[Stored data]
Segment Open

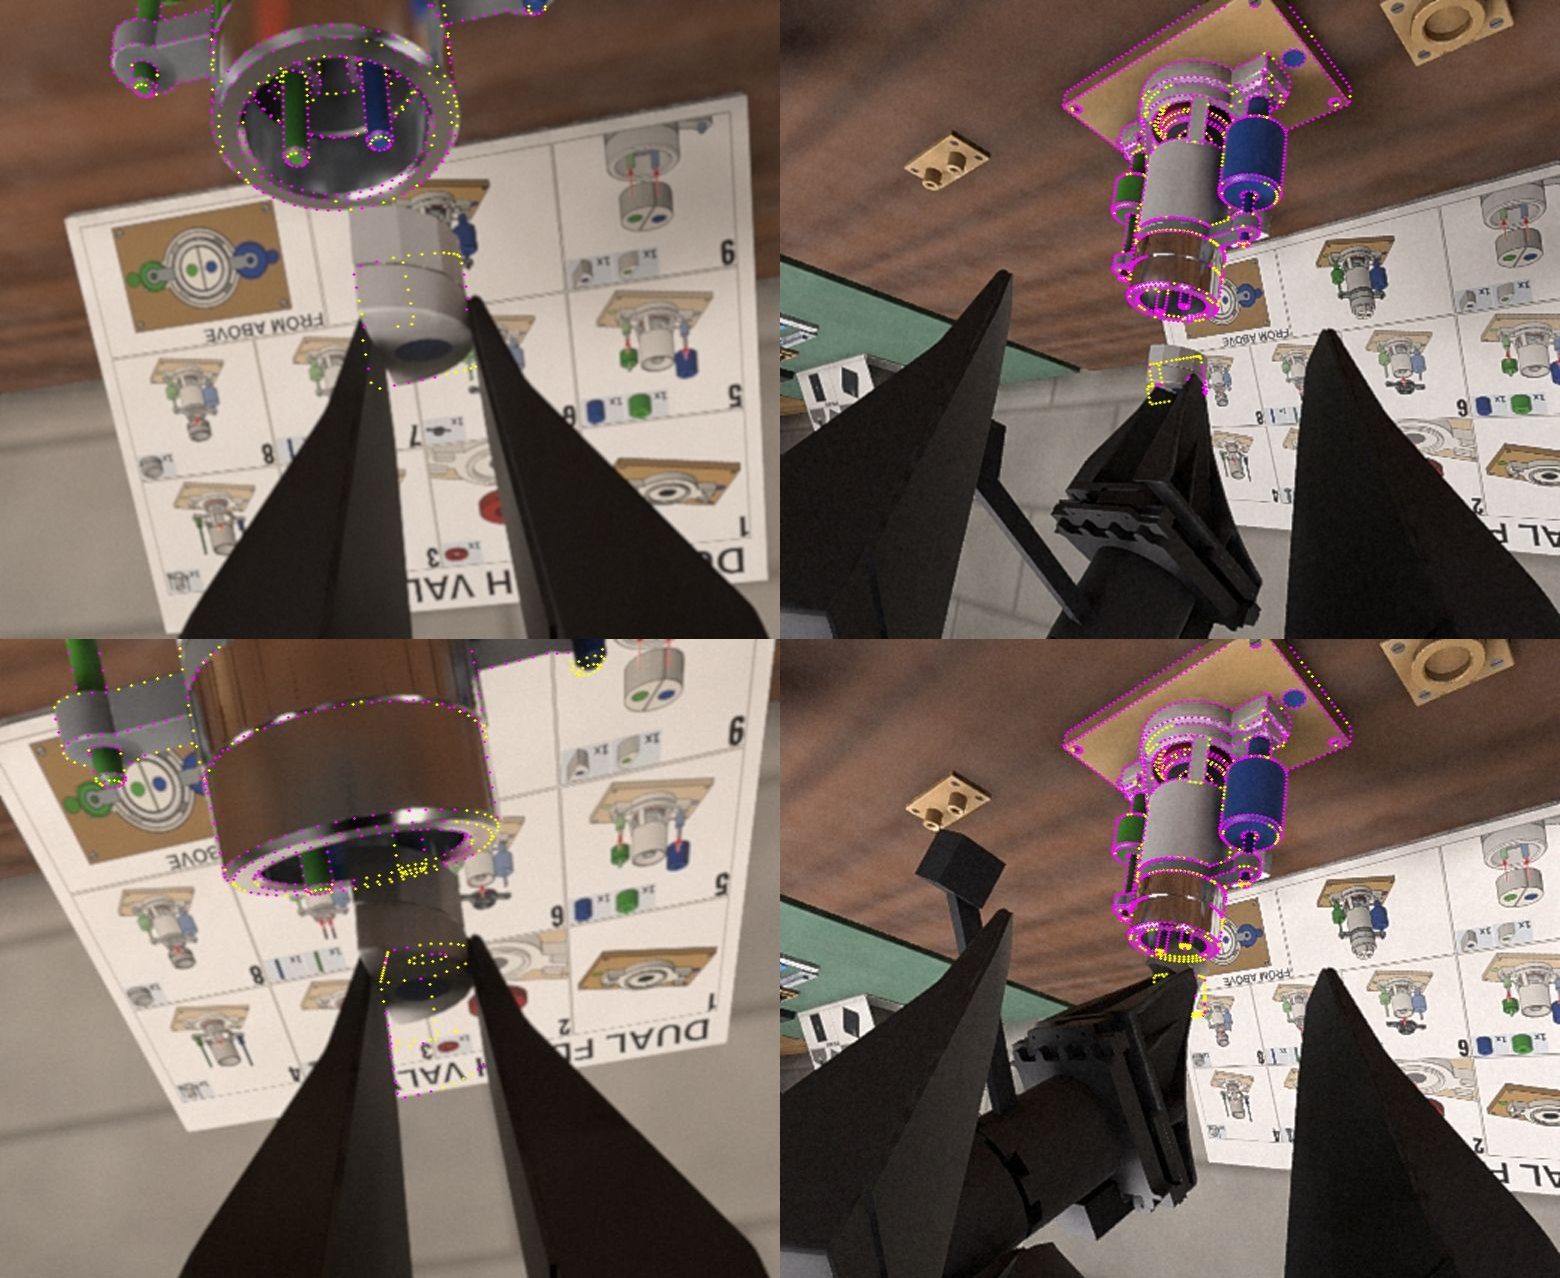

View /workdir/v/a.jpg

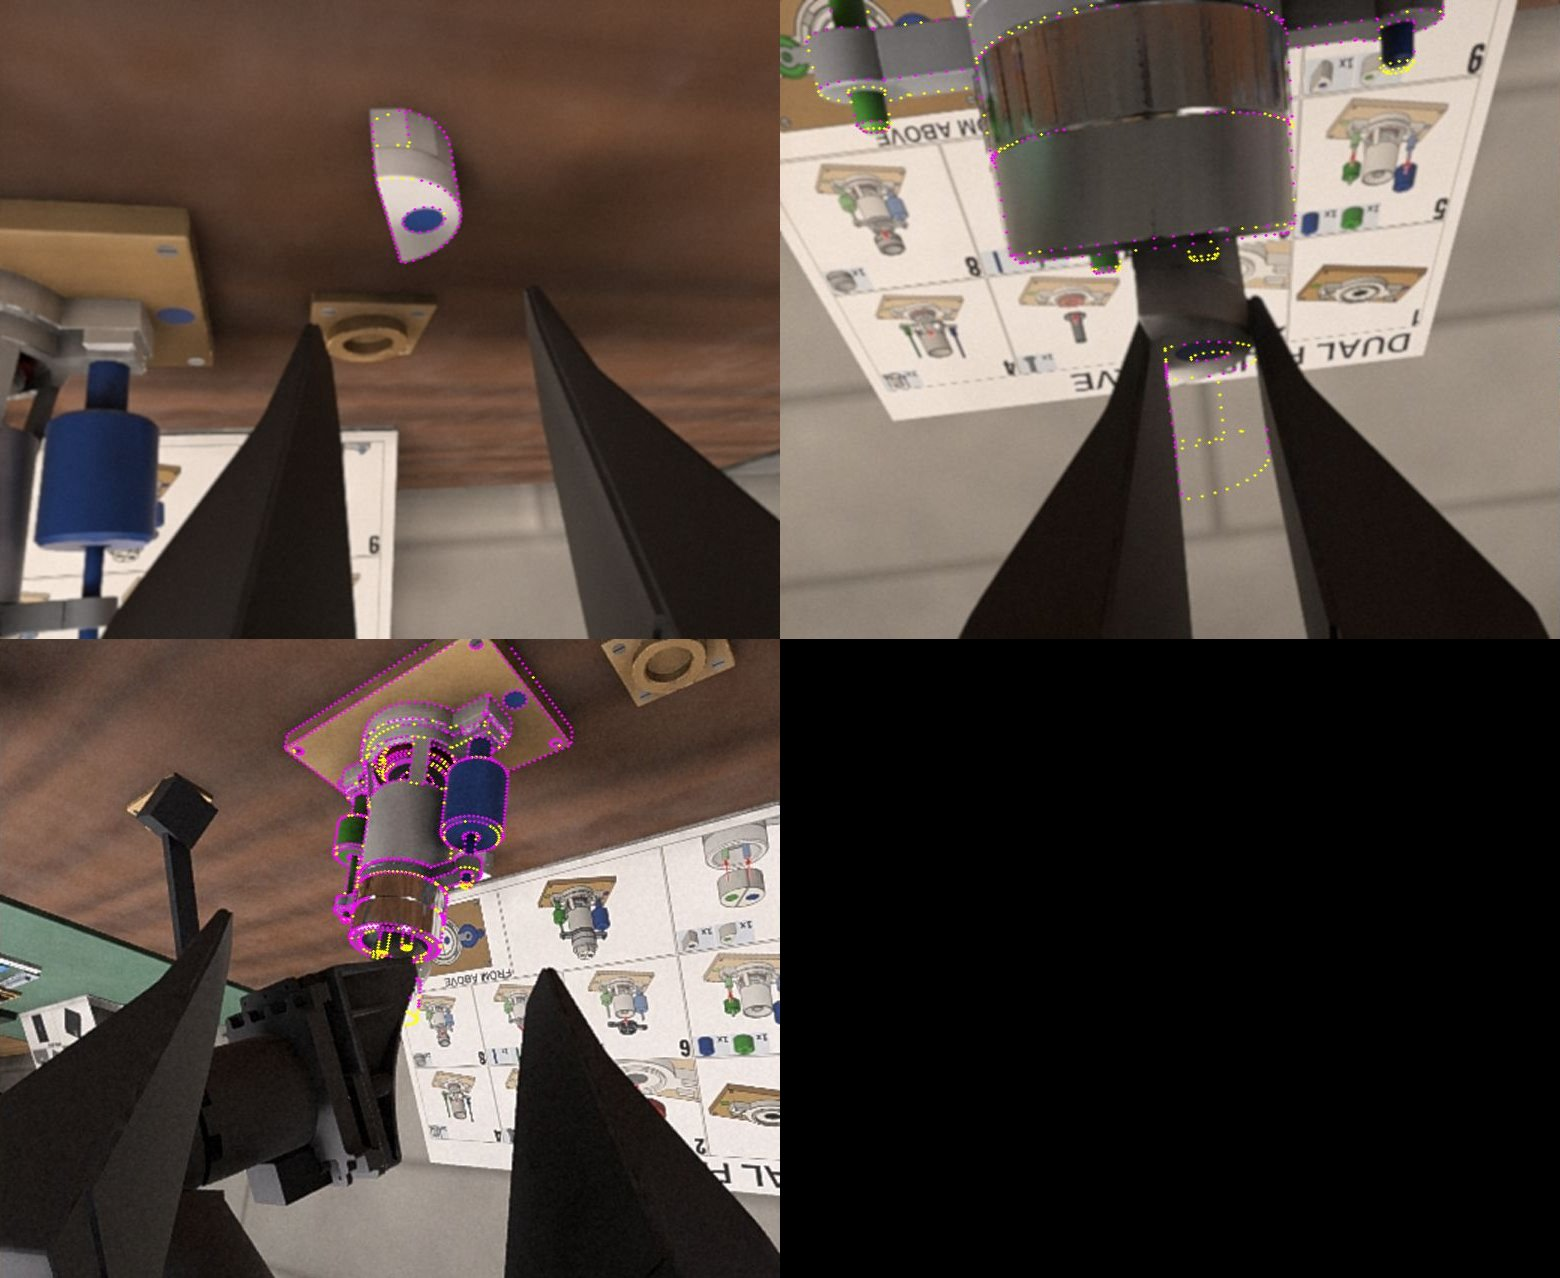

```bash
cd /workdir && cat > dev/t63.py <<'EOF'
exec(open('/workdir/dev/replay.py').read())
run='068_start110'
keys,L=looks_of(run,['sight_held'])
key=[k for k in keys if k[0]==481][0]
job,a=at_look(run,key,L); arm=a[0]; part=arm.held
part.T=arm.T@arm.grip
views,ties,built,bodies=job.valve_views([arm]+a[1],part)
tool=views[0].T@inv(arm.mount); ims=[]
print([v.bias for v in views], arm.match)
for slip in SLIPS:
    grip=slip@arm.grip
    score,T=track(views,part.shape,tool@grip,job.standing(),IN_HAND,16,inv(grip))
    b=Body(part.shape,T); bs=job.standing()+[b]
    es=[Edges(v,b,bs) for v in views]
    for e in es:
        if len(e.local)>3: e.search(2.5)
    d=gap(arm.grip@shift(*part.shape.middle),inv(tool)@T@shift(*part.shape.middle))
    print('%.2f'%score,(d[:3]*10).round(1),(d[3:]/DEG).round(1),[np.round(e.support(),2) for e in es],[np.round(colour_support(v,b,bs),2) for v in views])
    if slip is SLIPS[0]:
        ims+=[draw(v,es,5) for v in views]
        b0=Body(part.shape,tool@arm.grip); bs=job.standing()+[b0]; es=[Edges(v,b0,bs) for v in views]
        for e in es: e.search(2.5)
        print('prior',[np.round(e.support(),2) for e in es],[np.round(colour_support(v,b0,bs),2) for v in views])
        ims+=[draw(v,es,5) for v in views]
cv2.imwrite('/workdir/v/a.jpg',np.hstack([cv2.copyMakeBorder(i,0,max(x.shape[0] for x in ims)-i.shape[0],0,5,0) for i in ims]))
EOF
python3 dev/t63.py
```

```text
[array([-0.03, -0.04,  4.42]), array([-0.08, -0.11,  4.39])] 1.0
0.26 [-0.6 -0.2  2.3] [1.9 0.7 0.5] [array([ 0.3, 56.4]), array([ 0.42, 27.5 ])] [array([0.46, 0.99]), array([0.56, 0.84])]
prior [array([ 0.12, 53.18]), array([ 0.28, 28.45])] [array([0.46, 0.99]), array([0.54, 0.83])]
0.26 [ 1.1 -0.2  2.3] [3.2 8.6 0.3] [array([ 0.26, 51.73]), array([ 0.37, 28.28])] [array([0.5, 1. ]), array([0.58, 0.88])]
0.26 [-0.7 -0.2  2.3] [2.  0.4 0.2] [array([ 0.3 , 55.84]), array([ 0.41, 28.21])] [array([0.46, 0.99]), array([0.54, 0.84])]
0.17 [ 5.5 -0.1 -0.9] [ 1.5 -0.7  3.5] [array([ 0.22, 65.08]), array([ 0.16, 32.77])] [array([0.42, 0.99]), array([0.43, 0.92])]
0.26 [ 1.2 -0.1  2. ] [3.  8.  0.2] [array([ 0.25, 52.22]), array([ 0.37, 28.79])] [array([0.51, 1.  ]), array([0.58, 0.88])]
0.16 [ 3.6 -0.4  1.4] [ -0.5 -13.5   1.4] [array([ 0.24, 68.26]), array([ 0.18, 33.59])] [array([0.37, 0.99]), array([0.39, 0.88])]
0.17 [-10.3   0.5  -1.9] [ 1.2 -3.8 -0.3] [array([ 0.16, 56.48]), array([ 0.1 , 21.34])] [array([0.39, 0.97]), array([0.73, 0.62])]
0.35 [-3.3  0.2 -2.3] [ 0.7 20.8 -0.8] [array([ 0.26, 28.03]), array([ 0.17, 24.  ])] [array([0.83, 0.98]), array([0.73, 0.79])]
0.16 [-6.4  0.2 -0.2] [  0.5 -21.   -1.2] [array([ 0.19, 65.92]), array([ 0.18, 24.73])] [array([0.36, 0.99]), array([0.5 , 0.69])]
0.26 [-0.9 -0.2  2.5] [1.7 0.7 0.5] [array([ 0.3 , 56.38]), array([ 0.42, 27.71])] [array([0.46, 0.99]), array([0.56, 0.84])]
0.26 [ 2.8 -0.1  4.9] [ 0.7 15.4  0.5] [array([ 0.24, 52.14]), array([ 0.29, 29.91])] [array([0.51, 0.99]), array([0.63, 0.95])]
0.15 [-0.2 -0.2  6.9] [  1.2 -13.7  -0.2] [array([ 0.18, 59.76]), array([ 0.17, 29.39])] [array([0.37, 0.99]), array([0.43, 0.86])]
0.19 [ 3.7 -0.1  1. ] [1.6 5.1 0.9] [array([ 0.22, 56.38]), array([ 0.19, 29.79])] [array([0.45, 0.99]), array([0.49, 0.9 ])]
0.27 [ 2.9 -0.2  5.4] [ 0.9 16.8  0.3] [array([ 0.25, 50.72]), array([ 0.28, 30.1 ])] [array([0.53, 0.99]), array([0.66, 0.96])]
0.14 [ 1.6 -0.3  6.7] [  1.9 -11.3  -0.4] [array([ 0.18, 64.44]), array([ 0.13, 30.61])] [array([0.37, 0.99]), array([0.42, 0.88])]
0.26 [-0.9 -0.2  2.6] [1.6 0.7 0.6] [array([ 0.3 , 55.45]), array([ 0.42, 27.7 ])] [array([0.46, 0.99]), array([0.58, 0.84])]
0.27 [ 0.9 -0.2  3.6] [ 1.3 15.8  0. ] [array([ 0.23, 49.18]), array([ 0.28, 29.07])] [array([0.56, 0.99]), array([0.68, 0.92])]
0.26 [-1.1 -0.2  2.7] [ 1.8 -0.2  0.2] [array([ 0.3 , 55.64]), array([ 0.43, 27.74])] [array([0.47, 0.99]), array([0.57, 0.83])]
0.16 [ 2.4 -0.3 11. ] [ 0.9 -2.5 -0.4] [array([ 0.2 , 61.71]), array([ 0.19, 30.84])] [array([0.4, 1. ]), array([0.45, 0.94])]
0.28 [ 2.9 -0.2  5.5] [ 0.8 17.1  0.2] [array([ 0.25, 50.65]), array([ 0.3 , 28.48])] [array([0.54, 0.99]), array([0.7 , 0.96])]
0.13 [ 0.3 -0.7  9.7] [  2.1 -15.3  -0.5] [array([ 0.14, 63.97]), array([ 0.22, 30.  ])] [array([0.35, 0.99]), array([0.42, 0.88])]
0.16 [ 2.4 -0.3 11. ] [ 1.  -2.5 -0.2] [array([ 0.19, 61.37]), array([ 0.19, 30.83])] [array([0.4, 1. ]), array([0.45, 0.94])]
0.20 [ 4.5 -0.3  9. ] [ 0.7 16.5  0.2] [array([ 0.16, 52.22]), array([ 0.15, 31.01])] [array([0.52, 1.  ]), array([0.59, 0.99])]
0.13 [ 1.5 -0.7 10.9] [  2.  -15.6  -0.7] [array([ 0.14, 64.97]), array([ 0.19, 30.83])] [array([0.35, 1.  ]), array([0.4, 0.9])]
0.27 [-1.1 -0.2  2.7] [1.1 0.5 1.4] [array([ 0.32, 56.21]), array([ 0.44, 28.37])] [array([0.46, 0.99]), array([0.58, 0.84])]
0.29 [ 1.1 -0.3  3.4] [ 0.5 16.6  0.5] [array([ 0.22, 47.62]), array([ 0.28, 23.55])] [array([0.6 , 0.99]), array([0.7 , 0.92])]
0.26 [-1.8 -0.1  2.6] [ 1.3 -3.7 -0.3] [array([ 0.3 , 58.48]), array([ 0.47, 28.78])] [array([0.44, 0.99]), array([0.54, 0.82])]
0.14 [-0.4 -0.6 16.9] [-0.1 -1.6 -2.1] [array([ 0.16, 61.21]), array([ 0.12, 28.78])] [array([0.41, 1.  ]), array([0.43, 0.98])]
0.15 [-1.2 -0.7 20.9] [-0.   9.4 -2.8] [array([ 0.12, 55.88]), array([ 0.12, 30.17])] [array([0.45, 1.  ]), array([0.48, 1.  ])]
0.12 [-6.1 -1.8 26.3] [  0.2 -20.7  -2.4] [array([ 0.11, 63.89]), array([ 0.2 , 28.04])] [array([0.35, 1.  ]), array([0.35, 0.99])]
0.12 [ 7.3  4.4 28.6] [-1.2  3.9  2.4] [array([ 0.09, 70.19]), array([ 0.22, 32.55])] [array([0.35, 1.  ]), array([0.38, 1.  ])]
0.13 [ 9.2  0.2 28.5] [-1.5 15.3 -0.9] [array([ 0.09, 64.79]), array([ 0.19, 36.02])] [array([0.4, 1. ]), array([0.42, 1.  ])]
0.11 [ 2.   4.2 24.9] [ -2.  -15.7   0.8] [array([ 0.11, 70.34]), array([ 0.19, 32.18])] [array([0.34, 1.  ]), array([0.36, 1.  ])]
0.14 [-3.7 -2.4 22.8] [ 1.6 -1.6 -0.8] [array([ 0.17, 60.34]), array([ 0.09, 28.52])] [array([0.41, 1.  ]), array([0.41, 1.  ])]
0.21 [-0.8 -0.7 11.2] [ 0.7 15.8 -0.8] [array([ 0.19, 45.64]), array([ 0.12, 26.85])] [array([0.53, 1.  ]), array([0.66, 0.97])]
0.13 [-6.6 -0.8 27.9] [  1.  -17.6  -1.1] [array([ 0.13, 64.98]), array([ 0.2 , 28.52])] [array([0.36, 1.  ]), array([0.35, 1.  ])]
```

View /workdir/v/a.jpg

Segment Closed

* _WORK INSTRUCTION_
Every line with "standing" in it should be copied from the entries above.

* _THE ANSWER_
    score,T=track(views,part.shape,tool@grip,job.standing(),IN_HAND,16,inv(grip))
    b=Body(part.shape,T); bs=job.standing()+[b]
        b0=Body(part.shape,tool@arm.grip); bs=job.standing()+[b0]; es=[Edges(v,b0,bs) for v in views]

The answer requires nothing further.